With My Back to the World
- Author: Victoria Chang
- Genre: Poetry, ekphrastic poetry, prose poetry, experimental poetry
- Publisher: Farrar, Straus and Giroux
- Publication date: April 2, 2024
- Pages: 112
- Awards: Forward Prize for Best Collection
- ISBN: 978-0374611132
- Preceded by: The Trees Witness Everything

= With My Back to the World =

2024 poetry collection by Victoria Chang

With My Back to the World is a 2024 poetry collection by American poet Victoria Chang, published by Farrar, Straus and Giroux. Many of the poems, including the one for which the book is named, are titled after works of art by American painter Agnes Martin. The book won the Forward Prize for Best Collection.

== Content ==
Chang conceived of the book after the Museum of Modern Art commissioned her to write a poem about a work of art which the museum featured. Chang chose On a Clear Day by Martin, which is included in the book, and decided to base a whole poetry collection of Martin's work henceforth. In observing Chang's relationship to Martin's work, World Literature Today compared Chang's conceit with Fred Moten's idea of ekphrastic translation, in which an ekphrastic work seeks to reach the essence of its point of inspiration rather than superficially mimicking the original work itself. Many of the book's poems were also arranged in juxtaposition with visual media, such as early drafts and images, in the style of On Kawara, while others involve the form of erasure poetry and prose poetry.

The poems themselves span themes of language, loneliness, depression, Asian American womanhood, and current events such as the 2021 Atlanta spa shootings. Several of the poems have appeared in other publications. "Night Sea, 1963" appeared in The New Yorker. "Drift of Summer, 1965", "Friendship, 1963", and "On a Clear Day" appeared in The Atlantic. "Play, 1966" appeared in Los Angeles Times and The New Republic. "Grass, 1967" appeared in The Bitter Southerner and Poets.org. "Untitled IX, 1982" appeared in Guernica.

== Critical reception ==
In a starred review, Publishers Weekly wrote that "These elegiac poems thoughtfully balance the head and the heart."

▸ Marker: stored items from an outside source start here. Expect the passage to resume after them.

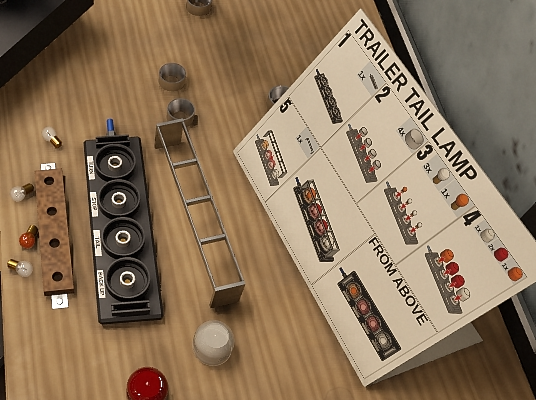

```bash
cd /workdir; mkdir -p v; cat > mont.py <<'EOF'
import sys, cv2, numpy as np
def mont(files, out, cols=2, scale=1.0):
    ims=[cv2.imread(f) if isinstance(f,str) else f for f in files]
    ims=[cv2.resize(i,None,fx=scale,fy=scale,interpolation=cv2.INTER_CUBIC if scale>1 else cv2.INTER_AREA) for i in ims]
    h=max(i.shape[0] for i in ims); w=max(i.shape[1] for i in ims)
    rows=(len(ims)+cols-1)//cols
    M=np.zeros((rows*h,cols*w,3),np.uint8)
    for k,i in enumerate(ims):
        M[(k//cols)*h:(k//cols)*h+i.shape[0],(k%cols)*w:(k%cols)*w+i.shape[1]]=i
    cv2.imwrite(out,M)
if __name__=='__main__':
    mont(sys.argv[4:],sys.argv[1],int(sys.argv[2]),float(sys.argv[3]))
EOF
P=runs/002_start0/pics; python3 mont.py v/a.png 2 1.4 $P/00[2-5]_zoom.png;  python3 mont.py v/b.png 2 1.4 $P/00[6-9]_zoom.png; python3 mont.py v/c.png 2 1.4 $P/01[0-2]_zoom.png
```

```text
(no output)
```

World Literature Today called the book "psychologically astute and generous in its focused attention on the work of another artist." The Harvard Review wrote that "The book brims with questions and conjecture, and Chang invites readers to query depression, grief, and the purpose of art." The Asian Review of Books called it "Introspective, complex and experimental" and said the poems "reveal vulnerability and emotional honesty found in the creative process of making art and of poetry."

Isaac Fitzgerald, in an April 2024 list for Today, called the book a best read for National Poetry Month.